As in, nice guy, great player. Nice guy, green player.

It could happen today when Perry, at age 48, tries to become the oldest man to win one of golf’s majors with a victory in the 73rd Masters.

After Saturday’s third round, Perry shared a lead with Angel Cabrera, and the spotlight with nobody.

Tiger Woods was in the trees before many folks were getting out of bed and never recovered. Phil Mickelson mounted a comeback simply by not wearing that ugly brown shirt from the previous day, but couldn’t sustain it.

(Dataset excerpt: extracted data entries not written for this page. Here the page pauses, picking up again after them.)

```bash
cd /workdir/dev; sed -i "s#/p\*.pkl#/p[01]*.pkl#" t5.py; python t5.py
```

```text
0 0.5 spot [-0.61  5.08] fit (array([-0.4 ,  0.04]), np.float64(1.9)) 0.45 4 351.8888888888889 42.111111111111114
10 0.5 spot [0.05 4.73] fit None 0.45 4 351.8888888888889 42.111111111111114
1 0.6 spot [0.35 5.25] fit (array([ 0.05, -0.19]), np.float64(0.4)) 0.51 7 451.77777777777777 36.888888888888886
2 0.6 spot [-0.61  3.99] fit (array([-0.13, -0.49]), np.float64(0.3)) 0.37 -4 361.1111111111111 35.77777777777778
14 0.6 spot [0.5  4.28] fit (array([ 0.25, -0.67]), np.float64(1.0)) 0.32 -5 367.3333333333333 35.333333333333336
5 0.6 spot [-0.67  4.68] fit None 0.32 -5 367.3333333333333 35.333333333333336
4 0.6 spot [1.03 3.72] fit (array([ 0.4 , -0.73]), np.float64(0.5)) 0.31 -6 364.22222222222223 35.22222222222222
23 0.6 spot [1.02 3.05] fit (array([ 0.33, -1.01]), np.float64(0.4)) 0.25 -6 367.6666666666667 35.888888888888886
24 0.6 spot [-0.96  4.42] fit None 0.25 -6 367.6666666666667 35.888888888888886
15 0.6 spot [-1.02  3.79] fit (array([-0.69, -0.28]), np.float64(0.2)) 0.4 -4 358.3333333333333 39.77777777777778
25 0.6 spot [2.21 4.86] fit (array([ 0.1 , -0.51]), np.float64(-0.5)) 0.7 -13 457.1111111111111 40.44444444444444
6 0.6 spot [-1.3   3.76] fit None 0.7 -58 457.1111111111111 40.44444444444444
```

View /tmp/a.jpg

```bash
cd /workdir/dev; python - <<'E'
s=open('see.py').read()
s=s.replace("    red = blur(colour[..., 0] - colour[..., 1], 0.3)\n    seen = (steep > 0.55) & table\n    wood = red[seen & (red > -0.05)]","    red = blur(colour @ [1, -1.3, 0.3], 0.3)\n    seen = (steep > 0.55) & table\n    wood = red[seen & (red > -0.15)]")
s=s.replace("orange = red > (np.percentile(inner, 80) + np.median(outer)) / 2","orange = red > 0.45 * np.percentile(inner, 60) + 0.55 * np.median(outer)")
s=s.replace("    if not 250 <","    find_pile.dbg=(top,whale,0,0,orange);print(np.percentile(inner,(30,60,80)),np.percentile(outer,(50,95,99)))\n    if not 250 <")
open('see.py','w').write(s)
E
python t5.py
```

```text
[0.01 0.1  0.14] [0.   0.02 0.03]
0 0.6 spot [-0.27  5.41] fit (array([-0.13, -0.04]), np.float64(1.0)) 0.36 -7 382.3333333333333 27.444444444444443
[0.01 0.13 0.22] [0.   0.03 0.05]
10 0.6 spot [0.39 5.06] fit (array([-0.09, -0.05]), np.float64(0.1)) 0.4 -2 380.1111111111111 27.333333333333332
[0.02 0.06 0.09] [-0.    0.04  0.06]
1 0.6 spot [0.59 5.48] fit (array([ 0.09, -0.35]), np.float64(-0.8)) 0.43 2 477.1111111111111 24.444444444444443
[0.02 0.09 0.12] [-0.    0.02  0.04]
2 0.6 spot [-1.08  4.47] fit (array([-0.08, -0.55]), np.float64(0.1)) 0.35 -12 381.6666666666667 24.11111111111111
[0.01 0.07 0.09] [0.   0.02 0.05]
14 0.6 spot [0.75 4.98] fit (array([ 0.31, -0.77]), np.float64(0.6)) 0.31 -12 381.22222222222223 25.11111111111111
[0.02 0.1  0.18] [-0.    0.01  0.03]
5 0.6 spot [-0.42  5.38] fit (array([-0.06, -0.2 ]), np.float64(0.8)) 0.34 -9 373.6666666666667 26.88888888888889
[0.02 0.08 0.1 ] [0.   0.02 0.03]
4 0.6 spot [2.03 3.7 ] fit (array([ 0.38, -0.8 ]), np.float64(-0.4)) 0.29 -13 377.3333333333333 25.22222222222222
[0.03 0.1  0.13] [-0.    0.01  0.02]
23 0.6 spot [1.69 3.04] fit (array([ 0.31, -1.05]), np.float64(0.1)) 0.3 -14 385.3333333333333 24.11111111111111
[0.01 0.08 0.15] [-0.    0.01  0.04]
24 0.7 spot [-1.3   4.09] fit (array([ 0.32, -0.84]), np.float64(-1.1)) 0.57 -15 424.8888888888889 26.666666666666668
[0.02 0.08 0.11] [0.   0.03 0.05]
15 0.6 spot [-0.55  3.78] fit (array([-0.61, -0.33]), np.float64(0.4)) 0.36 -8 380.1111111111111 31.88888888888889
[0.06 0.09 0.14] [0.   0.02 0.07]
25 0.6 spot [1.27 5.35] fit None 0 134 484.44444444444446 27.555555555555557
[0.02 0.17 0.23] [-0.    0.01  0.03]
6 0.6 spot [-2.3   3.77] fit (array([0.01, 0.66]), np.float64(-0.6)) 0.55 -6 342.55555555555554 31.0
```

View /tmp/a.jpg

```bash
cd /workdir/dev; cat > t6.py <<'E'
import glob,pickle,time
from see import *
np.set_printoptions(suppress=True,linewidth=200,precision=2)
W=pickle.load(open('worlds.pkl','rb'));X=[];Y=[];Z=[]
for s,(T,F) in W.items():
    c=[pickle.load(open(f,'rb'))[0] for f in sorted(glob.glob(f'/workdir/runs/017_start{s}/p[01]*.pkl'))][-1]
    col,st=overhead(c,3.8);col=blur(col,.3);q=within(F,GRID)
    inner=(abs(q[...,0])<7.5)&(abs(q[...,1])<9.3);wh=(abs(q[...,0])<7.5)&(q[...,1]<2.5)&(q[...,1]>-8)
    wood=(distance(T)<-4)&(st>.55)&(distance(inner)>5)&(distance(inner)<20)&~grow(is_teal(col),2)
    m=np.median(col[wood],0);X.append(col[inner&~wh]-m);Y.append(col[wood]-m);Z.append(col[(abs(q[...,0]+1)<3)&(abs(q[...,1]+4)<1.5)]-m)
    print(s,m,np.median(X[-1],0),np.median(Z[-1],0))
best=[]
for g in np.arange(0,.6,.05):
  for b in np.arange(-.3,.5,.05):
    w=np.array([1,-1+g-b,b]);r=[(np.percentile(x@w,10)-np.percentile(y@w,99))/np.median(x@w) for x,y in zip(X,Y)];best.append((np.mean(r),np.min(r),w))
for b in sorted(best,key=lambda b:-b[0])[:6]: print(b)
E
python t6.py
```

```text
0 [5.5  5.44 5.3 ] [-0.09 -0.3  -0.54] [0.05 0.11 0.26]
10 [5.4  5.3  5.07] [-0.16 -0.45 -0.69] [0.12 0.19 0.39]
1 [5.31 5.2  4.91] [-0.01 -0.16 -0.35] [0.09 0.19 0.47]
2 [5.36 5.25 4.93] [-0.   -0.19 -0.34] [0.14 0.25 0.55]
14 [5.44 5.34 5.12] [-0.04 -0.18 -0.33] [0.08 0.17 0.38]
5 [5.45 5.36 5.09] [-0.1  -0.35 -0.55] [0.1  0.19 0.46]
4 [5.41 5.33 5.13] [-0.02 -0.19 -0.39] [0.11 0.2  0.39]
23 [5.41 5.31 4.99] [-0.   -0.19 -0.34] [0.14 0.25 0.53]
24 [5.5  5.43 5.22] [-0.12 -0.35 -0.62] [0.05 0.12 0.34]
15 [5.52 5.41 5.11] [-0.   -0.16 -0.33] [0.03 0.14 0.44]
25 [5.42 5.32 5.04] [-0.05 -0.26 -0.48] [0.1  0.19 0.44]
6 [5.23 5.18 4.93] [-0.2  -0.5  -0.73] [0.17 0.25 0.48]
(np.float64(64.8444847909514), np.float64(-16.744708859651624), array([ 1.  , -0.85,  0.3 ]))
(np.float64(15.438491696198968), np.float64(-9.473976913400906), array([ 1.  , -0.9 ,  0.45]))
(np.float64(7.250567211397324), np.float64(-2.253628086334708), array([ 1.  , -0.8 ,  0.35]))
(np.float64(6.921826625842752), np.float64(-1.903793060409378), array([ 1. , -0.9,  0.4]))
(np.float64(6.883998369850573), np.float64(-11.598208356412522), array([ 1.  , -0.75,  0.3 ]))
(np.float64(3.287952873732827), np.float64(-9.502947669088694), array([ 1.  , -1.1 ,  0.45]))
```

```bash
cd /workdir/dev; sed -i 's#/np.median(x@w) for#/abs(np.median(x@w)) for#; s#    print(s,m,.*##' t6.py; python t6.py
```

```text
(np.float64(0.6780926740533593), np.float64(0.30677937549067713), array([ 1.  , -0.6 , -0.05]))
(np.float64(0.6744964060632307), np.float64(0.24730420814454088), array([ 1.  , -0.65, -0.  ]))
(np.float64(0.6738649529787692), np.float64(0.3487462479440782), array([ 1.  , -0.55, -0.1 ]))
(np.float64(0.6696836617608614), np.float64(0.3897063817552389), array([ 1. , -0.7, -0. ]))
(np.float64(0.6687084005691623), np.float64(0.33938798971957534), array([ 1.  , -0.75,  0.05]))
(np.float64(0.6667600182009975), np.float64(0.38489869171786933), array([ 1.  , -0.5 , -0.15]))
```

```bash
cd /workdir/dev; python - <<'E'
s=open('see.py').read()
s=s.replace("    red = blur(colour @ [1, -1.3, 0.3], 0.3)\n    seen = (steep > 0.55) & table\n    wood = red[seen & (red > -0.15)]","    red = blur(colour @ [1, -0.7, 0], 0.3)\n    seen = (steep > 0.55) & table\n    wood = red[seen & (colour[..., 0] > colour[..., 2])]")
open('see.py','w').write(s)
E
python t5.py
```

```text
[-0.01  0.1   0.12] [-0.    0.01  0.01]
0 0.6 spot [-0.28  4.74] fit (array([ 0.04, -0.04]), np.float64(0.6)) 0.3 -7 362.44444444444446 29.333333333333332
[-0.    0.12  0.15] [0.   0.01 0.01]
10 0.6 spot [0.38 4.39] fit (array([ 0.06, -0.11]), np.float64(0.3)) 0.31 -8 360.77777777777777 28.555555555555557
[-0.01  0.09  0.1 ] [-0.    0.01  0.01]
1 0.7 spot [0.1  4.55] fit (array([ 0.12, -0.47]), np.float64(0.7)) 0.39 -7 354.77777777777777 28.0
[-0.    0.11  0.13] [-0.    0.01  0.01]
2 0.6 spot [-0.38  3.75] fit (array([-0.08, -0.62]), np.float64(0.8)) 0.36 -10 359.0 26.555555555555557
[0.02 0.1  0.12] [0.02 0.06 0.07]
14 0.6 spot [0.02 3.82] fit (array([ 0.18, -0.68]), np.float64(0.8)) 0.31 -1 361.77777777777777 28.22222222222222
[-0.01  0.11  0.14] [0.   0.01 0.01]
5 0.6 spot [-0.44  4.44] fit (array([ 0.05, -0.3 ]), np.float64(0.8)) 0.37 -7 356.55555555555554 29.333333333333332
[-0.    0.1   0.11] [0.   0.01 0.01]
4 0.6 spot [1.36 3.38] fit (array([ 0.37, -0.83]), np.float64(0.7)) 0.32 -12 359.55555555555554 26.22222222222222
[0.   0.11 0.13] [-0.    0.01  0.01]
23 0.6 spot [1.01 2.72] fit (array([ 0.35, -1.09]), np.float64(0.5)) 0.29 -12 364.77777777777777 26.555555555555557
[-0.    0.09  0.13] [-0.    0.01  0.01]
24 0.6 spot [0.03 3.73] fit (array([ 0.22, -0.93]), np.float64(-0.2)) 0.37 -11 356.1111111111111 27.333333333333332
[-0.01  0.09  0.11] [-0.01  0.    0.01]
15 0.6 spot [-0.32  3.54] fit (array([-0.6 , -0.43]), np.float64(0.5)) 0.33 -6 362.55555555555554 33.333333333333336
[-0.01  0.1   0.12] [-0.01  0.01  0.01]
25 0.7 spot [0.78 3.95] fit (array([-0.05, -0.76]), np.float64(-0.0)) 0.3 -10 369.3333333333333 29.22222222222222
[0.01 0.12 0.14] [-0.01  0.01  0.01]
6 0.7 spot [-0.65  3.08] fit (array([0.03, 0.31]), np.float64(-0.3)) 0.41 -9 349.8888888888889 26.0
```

The two men will finally be paired on the final day of major -- CBS celebrates! -- but their Easter gift is one of empty plastic eggs, as they will be teeing off exactly seven strokes behind, and an hour earlier, than the 11-under-par leaders.

“You don’t want to know my thoughts,” the frustrated Woods said.

For once, I don’t. Let the rest of America salivate over the most meaningless of duels.

Me, I’m cheering for Kenny Perry.

Nobody in golf has won more money without winning a major ($28 million worth of Tractor Parts Classics), and few in golf would get so emotional at simply the thought.

When asked about putting on the green jacket, his throat found a lump and he slowly said, “I’m not going to answer that question. . . . I just don’t want to go there.”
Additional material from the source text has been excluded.